The exhibition, Adios Utopia: Dreams and Deceptions in Cuban Art Since 1950, ultimately became so expensive that some venues that initially expressed interest in hosting it—including the Hirshhorn Museum in Washington, DC and the Pérez Art Museum, Miami—declined to participate.

Both the Bronx Museum and the MFAH were unable to secure loans from the National Museum of Fine Arts in Havana, which is one of the best repositories of Cuban art. The museum has been reluctant to lend due to fears that art might be confiscated by US officials in order to satisfy American claims to property confiscated in Cuba after Fidel Castro took power in 1959.

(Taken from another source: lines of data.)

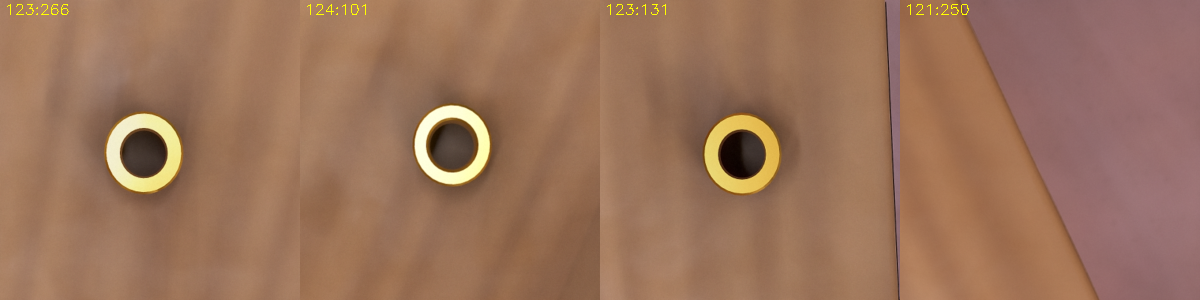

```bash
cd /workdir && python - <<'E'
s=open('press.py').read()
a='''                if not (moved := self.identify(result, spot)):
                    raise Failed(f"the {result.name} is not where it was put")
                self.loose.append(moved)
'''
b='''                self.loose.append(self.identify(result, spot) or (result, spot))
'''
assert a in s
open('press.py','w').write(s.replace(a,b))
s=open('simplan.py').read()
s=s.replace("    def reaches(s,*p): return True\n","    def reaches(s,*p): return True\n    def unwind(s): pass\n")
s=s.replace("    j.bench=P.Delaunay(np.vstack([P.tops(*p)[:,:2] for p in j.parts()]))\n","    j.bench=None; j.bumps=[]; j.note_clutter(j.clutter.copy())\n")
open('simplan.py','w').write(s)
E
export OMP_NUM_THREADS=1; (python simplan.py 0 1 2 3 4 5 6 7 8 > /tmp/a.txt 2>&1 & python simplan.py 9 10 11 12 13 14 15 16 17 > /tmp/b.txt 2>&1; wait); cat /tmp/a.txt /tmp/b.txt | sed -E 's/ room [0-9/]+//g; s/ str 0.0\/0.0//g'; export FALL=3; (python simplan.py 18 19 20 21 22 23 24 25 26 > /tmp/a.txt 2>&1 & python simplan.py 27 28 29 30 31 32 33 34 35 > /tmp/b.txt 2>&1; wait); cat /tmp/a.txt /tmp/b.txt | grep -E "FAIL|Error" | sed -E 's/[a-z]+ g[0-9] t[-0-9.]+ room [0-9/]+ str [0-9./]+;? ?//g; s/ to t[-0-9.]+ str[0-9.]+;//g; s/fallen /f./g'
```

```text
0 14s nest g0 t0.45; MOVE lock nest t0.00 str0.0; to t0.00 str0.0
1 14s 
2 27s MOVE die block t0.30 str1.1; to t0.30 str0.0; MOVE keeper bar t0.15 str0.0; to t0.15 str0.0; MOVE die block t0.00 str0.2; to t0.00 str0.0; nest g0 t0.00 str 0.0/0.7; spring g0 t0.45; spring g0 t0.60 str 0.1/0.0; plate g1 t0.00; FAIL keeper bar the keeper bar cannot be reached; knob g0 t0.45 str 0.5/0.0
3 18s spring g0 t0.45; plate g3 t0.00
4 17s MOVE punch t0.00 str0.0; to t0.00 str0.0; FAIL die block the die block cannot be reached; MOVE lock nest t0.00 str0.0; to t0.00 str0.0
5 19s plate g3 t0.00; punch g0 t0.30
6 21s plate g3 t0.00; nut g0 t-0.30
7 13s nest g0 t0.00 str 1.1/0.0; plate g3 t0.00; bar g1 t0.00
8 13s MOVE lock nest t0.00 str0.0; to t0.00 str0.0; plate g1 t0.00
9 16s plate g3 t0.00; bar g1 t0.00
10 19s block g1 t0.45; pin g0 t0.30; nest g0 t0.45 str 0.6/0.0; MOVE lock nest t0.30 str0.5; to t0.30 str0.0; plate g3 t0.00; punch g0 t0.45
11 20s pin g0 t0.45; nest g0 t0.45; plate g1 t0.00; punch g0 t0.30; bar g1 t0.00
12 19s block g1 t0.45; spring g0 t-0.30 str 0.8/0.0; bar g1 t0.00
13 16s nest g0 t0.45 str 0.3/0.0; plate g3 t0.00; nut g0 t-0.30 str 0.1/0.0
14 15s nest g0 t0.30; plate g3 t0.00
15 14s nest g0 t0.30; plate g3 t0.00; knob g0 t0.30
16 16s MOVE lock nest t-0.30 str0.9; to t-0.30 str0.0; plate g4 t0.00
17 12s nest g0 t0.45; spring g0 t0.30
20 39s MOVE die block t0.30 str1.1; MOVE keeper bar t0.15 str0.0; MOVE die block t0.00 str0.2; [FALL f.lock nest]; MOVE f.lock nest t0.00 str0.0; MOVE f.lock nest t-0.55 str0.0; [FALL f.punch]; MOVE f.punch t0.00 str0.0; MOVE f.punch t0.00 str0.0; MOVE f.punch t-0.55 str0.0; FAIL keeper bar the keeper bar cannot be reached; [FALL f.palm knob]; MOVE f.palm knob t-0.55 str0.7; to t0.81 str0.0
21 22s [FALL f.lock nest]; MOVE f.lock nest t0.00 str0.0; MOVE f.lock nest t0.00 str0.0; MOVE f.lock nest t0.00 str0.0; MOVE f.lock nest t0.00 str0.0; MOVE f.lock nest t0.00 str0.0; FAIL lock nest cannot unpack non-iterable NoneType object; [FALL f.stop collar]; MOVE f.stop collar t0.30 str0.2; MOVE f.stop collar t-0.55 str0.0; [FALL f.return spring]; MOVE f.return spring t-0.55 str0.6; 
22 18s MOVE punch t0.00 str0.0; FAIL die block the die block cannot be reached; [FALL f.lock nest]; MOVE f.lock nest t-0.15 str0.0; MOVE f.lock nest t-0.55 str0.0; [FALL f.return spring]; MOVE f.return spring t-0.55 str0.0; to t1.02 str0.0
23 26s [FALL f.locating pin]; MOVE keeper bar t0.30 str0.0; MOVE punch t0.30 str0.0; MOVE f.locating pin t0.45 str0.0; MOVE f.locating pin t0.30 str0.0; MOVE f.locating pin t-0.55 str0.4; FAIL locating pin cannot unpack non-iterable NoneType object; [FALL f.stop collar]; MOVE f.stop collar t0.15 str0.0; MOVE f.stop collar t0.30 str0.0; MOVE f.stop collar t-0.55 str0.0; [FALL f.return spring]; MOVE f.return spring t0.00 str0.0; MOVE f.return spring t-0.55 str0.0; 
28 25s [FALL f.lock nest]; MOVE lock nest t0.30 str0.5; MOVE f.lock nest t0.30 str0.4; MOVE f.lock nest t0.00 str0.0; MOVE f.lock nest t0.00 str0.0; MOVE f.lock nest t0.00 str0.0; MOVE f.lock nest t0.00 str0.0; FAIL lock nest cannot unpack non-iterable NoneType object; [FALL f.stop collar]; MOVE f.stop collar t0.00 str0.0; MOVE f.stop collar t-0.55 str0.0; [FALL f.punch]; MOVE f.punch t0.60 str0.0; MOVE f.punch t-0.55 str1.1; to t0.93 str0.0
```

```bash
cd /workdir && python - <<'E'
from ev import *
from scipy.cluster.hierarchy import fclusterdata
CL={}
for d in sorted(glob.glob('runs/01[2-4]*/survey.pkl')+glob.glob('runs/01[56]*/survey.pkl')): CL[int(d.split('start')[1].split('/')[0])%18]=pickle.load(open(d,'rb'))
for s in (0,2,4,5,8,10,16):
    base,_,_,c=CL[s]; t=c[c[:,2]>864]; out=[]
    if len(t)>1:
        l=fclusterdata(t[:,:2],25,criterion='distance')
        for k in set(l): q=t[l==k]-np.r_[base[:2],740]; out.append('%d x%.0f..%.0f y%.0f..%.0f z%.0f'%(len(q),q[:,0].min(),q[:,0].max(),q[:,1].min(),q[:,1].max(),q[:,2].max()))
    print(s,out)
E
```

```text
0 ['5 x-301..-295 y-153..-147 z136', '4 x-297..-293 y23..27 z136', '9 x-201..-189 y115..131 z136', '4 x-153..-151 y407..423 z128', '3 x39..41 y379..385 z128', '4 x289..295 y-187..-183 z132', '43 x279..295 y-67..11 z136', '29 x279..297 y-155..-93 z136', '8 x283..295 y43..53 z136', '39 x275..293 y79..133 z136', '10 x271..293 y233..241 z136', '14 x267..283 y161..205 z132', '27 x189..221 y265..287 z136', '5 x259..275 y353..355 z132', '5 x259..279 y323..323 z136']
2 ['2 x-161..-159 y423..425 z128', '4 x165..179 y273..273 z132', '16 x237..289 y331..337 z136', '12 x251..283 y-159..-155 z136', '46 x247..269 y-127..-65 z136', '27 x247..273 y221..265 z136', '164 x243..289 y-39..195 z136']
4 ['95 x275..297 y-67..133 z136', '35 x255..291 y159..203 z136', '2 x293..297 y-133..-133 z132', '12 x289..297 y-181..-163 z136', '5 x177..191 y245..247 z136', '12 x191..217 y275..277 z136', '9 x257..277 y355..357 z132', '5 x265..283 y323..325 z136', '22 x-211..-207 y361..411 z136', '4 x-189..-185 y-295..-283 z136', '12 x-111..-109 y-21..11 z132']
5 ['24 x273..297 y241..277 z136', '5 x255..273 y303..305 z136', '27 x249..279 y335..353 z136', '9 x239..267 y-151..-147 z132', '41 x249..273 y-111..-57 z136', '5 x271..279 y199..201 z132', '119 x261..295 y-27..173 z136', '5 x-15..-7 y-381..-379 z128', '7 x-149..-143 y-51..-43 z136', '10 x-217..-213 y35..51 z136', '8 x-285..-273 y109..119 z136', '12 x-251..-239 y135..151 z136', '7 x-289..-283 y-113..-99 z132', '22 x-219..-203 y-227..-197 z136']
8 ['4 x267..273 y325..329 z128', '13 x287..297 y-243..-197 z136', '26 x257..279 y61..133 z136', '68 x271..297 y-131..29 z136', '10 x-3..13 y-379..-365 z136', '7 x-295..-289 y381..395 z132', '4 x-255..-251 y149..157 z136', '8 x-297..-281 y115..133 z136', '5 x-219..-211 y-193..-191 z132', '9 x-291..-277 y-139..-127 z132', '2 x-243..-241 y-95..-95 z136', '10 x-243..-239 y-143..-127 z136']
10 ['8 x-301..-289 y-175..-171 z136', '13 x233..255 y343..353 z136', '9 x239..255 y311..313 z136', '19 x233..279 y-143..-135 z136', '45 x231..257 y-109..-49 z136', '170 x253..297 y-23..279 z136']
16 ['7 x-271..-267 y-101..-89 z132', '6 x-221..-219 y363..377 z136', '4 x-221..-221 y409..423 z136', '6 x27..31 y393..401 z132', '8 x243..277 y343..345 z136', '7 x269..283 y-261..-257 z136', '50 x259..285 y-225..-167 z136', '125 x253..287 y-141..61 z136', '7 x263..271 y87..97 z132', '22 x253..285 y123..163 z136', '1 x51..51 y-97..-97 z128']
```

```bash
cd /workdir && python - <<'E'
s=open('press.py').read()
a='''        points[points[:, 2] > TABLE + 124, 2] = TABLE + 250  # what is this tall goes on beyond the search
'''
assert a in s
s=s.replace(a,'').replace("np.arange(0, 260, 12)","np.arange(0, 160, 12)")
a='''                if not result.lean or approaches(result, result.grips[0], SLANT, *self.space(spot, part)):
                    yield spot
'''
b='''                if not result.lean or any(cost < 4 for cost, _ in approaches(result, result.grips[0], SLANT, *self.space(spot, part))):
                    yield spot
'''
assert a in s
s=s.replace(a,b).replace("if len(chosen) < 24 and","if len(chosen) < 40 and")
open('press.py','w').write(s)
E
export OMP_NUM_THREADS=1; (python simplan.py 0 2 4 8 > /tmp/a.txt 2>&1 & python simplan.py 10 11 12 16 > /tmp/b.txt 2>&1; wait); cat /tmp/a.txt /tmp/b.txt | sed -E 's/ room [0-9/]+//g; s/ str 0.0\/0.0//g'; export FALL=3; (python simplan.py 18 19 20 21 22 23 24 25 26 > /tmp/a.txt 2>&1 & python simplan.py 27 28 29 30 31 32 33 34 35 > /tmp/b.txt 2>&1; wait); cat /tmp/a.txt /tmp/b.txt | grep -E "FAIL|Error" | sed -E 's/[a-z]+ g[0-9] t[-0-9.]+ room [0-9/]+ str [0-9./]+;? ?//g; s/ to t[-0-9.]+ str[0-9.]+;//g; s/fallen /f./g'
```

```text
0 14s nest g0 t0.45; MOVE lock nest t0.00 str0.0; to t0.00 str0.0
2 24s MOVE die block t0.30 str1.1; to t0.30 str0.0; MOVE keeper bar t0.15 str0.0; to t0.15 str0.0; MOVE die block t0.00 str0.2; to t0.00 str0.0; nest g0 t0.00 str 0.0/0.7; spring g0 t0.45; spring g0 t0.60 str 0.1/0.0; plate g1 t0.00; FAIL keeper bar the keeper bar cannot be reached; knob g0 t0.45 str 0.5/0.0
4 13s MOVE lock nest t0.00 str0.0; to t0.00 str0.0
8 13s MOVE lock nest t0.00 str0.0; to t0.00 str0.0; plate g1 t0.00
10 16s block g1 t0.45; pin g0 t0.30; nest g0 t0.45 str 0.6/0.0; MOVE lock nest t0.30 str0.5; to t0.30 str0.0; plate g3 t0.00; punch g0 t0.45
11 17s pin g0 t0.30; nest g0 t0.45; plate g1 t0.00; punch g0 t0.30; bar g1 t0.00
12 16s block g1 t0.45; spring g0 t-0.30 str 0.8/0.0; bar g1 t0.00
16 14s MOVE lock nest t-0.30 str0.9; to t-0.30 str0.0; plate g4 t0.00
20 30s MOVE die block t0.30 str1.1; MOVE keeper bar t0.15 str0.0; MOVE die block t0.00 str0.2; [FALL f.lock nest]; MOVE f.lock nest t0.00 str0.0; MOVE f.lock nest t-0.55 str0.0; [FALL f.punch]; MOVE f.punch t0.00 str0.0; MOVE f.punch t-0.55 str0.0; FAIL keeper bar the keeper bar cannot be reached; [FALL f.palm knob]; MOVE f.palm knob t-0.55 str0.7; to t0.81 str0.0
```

The Bronx exhibition, Wild Noise/Ruido Salvaje, was meant to be the second half of a reciprocal exchange with the national museum in Havana. Although the US State Department agreed to offer the museum’s loans immunity from seizure, curators were forced to look elsewhere when they were unable to finalise an agreement with Cuba.

“Even though supposedly the Obama administration normalised relations with Cuba, there are so many unsolved issues,” says Mari Carmen Ramírez, the curator of Latin American art at the MFAH. “We are the pioneers in this, but we are having to pay the pioneer’s price—testing the ground to see how far a project like this can go.”